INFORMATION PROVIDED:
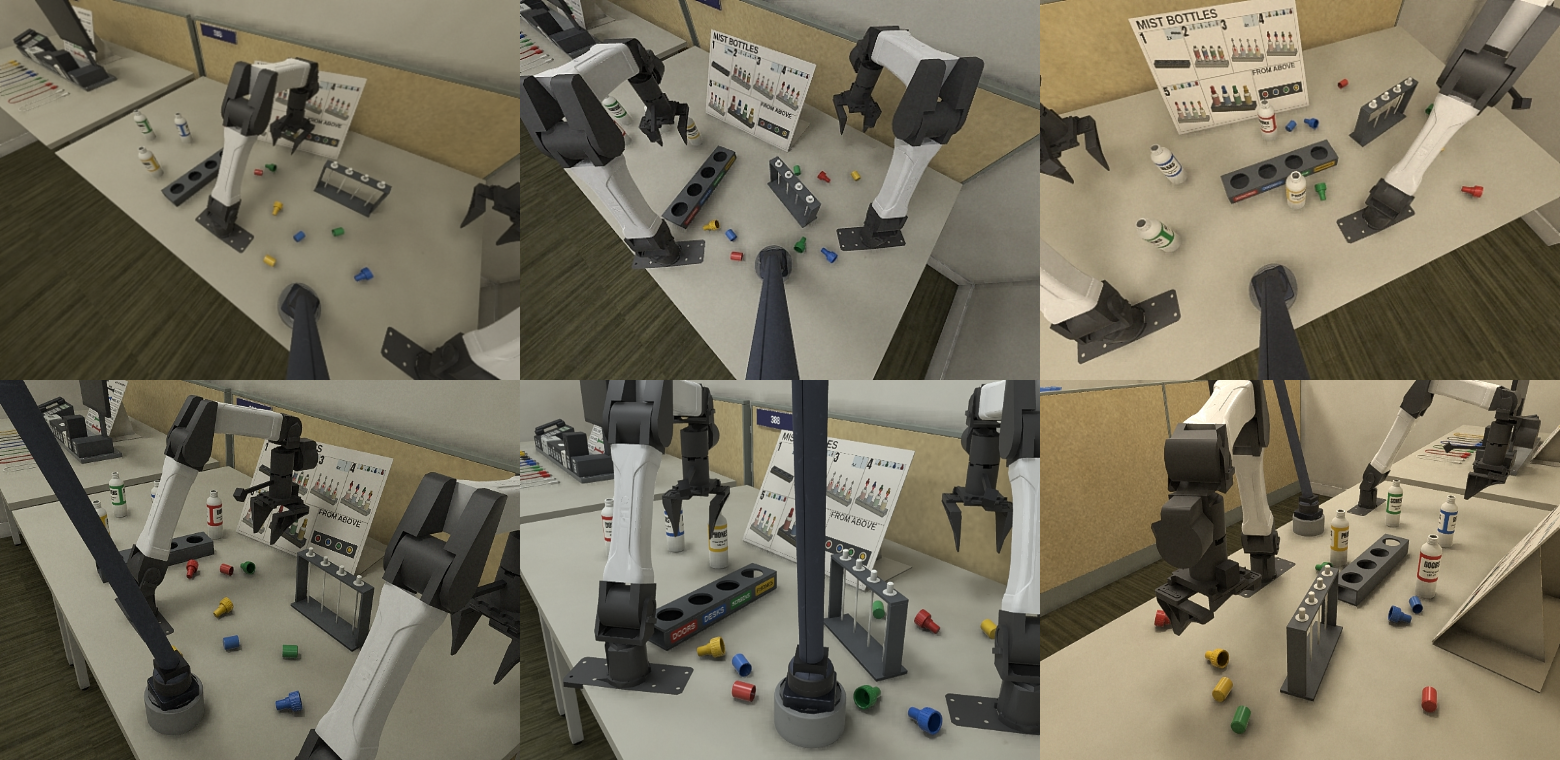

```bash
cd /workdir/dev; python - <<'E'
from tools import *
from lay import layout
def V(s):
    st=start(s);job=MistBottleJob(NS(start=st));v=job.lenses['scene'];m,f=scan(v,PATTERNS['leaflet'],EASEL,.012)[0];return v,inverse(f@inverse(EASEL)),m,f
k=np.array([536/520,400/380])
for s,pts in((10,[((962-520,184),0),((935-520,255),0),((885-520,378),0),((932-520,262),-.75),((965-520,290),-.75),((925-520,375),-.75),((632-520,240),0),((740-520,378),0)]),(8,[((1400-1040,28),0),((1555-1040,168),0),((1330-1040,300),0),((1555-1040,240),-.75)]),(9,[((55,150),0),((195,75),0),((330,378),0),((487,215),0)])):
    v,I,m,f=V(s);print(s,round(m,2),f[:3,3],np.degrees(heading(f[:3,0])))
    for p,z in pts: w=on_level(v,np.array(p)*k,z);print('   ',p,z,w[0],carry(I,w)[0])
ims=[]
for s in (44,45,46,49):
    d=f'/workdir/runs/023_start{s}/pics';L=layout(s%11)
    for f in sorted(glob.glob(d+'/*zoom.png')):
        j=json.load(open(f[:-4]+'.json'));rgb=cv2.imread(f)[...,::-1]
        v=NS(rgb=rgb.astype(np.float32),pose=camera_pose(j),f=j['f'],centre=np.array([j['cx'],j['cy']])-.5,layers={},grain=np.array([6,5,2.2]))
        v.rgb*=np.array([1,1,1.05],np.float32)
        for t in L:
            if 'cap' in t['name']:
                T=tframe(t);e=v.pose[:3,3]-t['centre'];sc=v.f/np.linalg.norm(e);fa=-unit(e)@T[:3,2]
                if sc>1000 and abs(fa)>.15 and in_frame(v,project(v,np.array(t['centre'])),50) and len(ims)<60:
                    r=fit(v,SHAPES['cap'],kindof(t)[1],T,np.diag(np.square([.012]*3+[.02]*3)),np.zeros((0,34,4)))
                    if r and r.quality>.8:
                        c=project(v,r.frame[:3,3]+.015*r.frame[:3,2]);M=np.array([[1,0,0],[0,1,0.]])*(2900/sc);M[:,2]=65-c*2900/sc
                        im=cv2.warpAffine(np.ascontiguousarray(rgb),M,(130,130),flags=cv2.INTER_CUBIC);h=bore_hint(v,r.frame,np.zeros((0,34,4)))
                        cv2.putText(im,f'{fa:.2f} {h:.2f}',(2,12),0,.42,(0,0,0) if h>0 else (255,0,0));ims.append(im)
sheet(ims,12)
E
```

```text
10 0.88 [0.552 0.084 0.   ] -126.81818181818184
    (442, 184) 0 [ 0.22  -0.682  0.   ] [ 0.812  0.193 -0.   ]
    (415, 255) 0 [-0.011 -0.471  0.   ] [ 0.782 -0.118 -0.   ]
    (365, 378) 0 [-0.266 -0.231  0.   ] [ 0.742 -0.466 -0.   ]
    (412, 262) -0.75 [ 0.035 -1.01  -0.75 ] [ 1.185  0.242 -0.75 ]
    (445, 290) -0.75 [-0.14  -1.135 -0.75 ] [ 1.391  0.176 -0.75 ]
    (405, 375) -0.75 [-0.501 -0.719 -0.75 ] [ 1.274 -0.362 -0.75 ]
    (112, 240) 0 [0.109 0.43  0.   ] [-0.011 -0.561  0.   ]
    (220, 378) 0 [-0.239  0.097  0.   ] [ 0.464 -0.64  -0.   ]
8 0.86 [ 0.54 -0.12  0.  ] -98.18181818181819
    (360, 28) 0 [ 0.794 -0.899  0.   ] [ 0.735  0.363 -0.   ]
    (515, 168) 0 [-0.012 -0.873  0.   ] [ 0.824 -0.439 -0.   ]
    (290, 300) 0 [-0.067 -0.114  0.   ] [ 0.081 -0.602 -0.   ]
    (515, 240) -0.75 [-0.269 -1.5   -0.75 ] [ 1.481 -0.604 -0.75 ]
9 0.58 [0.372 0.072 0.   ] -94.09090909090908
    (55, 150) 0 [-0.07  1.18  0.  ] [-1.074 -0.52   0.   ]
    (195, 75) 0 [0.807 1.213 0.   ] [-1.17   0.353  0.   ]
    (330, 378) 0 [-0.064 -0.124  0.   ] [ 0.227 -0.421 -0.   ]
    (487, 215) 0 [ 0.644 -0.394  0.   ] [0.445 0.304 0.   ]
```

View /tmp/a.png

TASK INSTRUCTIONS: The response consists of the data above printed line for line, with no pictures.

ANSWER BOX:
```bash
cd /workdir/dev; python - <<'E'
from tools import *
from lay import layout
def V(s):
    st=start(s);job=MistBottleJob(NS(start=st));v=job.lenses['scene'];m,f=scan(v,PATTERNS['leaflet'],EASEL,.012)[0];return v,inverse(f@inverse(EASEL)),m,f
k=np.array([536/520,400/380])
for s,pts in((10,[((962-520,184),0),((935-520,255),0),((885-520,378),0),((932-520,262),-.75),((965-520,290),-.75),((925-520,375),-.75),((632-520,240),0),((740-520,378),0)]),(8,[((1400-1040,28),0),((1555-1040,168),0),((1330-1040,300),0),((1555-1040,240),-.75)]),(9,[((55,150),0),((195,75),0),((330,378),0),((487,215),0)])):
    v,I,m,f=V(s);print(s,round(m,2),f[:3,3],np.degrees(heading(f[:3,0])))
    for p,z in pts: w=on_level(v,np.array(p)*k,z);print('   ',p,z,w[0],carry(I,w)[0])
ims=[]
for s in (44,45,46,49):
    d=f'/workdir/runs/023_start{s}/pics';L=layout(s%11)
    for f in sorted(glob.glob(d+'/*zoom.png')):
        j=json.load(open(f[:-4]+'.json'));rgb=cv2.imread(f)[...,::-1]
        v=NS(rgb=rgb.astype(np.float32),pose=camera_pose(j),f=j['f'],centre=np.array([j['cx'],j['cy']])-.5,layers={},grain=np.array([6,5,2.2]))
        v.rgb*=np.array([1,1,1.05],np.float32)
        for t in L:
            if 'cap' in t['name']:
                T=tframe(t);e=v.pose[:3,3]-t['centre'];sc=v.f/np.linalg.norm(e);fa=-unit(e)@T[:3,2]
                if sc>1000 and abs(fa)>.15 and in_frame(v,project(v,np.array(t['centre'])),50) and len(ims)<60:
                    r=fit(v,SHAPES['cap'],kindof(t)[1],T,np.diag(np.square([.012]*3+[.02]*3)),np.zeros((0,34,4)))
                    if r and r.quality>.8:
                        c=project(v,r.frame[:3,3]+.015*r.frame[:3,2]);M=np.array([[1,0,0],[0,1,0.]])*(2900/sc);M[:,2]=65-c*2900/sc
                        im=cv2.warpAffine(np.ascontiguousarray(rgb),M,(130,130),flags=cv2.INTER_CUBIC);h=bore_hint(v,r.frame,np.zeros((0,34,4)))
                        cv2.putText(im,f'{fa:.2f} {h:.2f}',(2,12),0,.42,(0,0,0) if h>0 else (255,0,0));ims.append(im)
sheet(ims,12)
E
```

```text
10 0.88 [0.552 0.084 0.   ] -126.81818181818184
    (442, 184) 0 [ 0.22  -0.682  0.   ] [ 0.812  0.193 -0.   ]
    (415, 255) 0 [-0.011 -0.471  0.   ] [ 0.782 -0.118 -0.   ]
    (365, 378) 0 [-0.266 -0.231  0.   ] [ 0.742 -0.466 -0.   ]
    (412, 262) -0.75 [ 0.035 -1.01  -0.75 ] [ 1.185  0.242 -0.75 ]
    (445, 290) -0.75 [-0.14  -1.135 -0.75 ] [ 1.391  0.176 -0.75 ]
    (405, 375) -0.75 [-0.501 -0.719 -0.75 ] [ 1.274 -0.362 -0.75 ]
    (112, 240) 0 [0.109 0.43  0.   ] [-0.011 -0.561  0.   ]
    (220, 378) 0 [-0.239  0.097  0.   ] [ 0.464 -0.64  -0.   ]
8 0.86 [ 0.54 -0.12  0.  ] -98.18181818181819
    (360, 28) 0 [ 0.794 -0.899  0.   ] [ 0.735  0.363 -0.   ]
    (515, 168) 0 [-0.012 -0.873  0.   ] [ 0.824 -0.439 -0.   ]
    (290, 300) 0 [-0.067 -0.114  0.   ] [ 0.081 -0.602 -0.   ]
    (515, 240) -0.75 [-0.269 -1.5   -0.75 ] [ 1.481 -0.604 -0.75 ]
9 0.58 [0.372 0.072 0.   ] -94.09090909090908
    (55, 150) 0 [-0.07  1.18  0.  ] [-1.074 -0.52   0.   ]
    (195, 75) 0 [0.807 1.213 0.   ] [-1.17   0.353  0.   ]
    (330, 378) 0 [-0.064 -0.124  0.   ] [ 0.227 -0.421 -0.   ]
    (487, 215) 0 [ 0.644 -0.394  0.   ] [0.445 0.304 0.   ]
```

View /tmp/a.png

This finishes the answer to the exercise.